Methods for high-accuracy wind resource assessment to support distributed wind turbine siting
Abstract. Public wind resource datasets are central to wind energy planning, particularly for distributed wind installations where it may be infeasible to collect on-site measurements or run bespoke simulations. Yet despite their broad use, the site-level accuracy at hub height remains only partially quantified. This work addresses this gap in two steps: (i) we develop a unified, observation-based benchmark to evaluate the performance of the most common models used in industry, and (ii) we propose a new machine-learned ensemble approach that leverages multiple models to synthesize improved estimates that address the shortcomings of individual models. For each dataset and observation series we form long-term empirical wind speed quantiles. This quantile representation allows us to compare products with different periods of record without requiring temporal overlap and evaluate both wind speed distribution errors and site-level mean biases. Results show that the ensemble method reduces quantile-dependent mean bias to near zero across the distribution and lowers mean absolute bias in long-term mean wind speed by roughly one-third relative to the best-performing individual dataset. Finally, we use the trained model to produce a national, gridded set of wind speed quantiles for the publicly accessible WindWatts platform. Together, the benchmark, ensemble model, and deployment dataset demonstrate that machine learning can meaningfully correct and combine existing public datasets, providing more reliable, distributional wind resource information for early-stage assessment and planning.

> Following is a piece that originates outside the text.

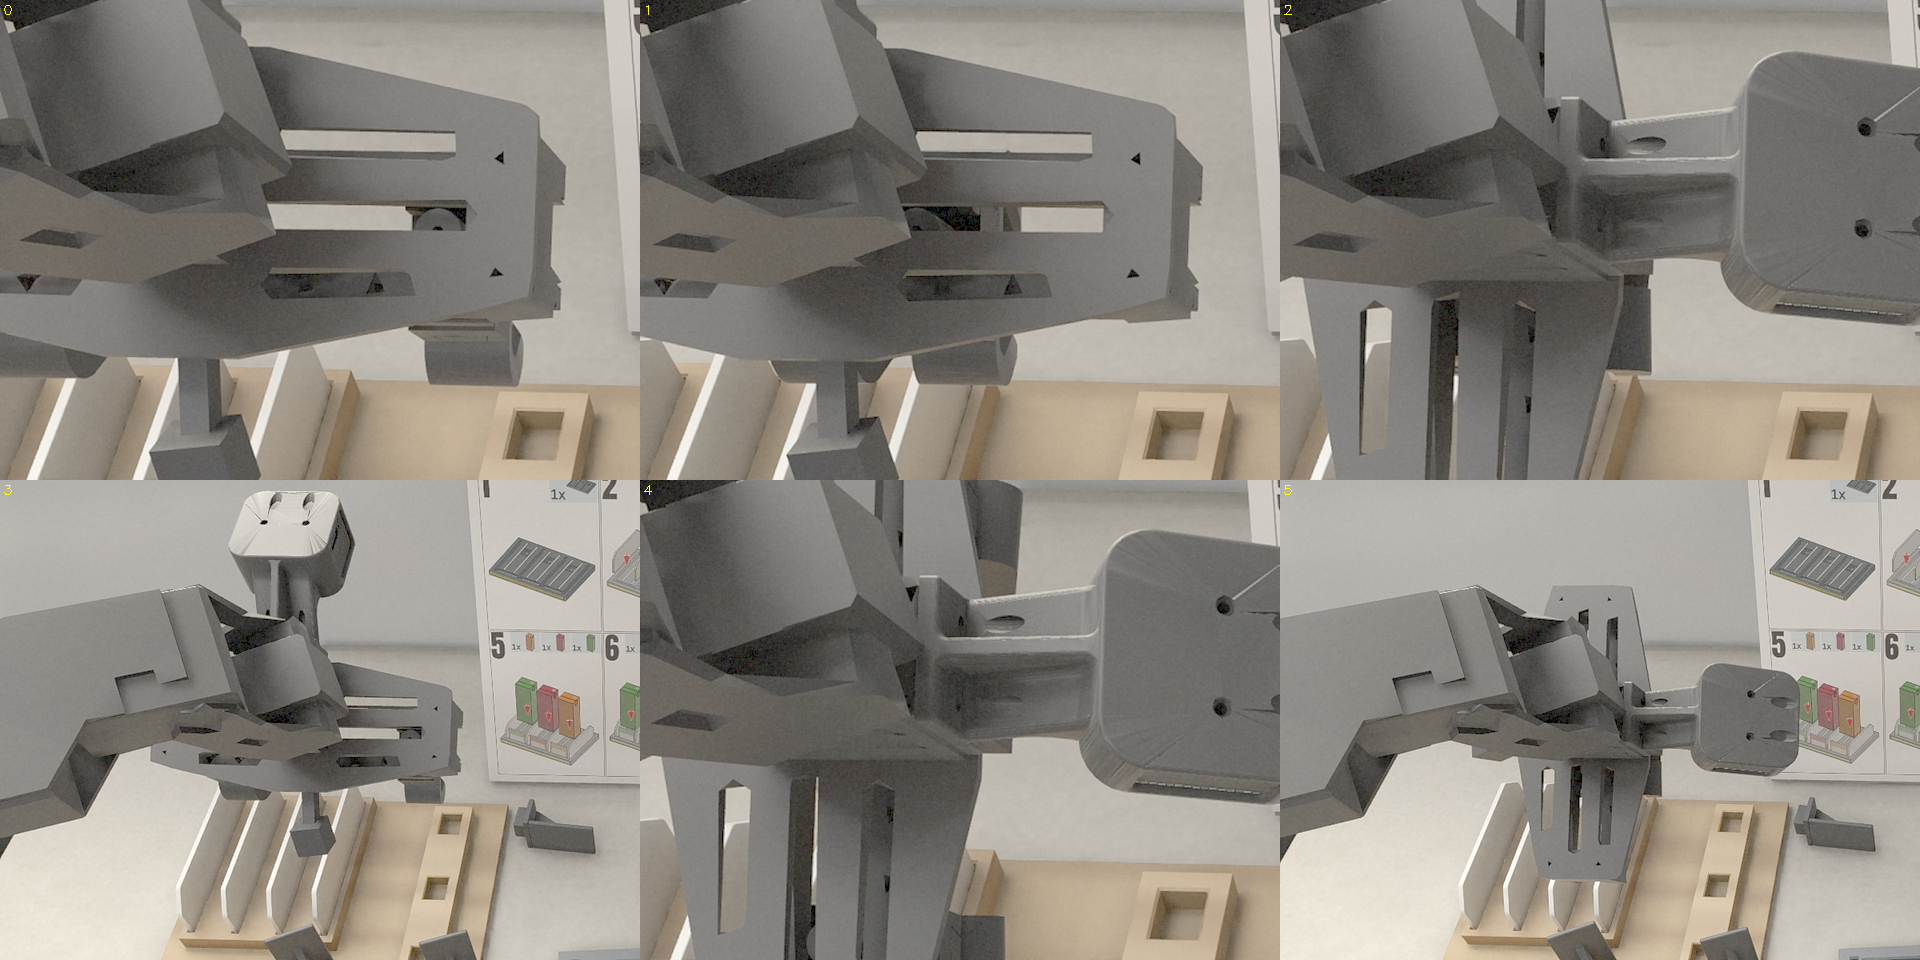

The paper addresses an important problem: whether machine learning can improve public wind-resource products for wind assessment by combining multiple model datasets with observational data. The observational archive is potentially valuable, and the quantile-based framework is interesting. However, I do not think the current validation is sufficient to support the main claims, especially regarding hub-height performance and practical usefulness for wind-energy siting. My main concerns are listed below.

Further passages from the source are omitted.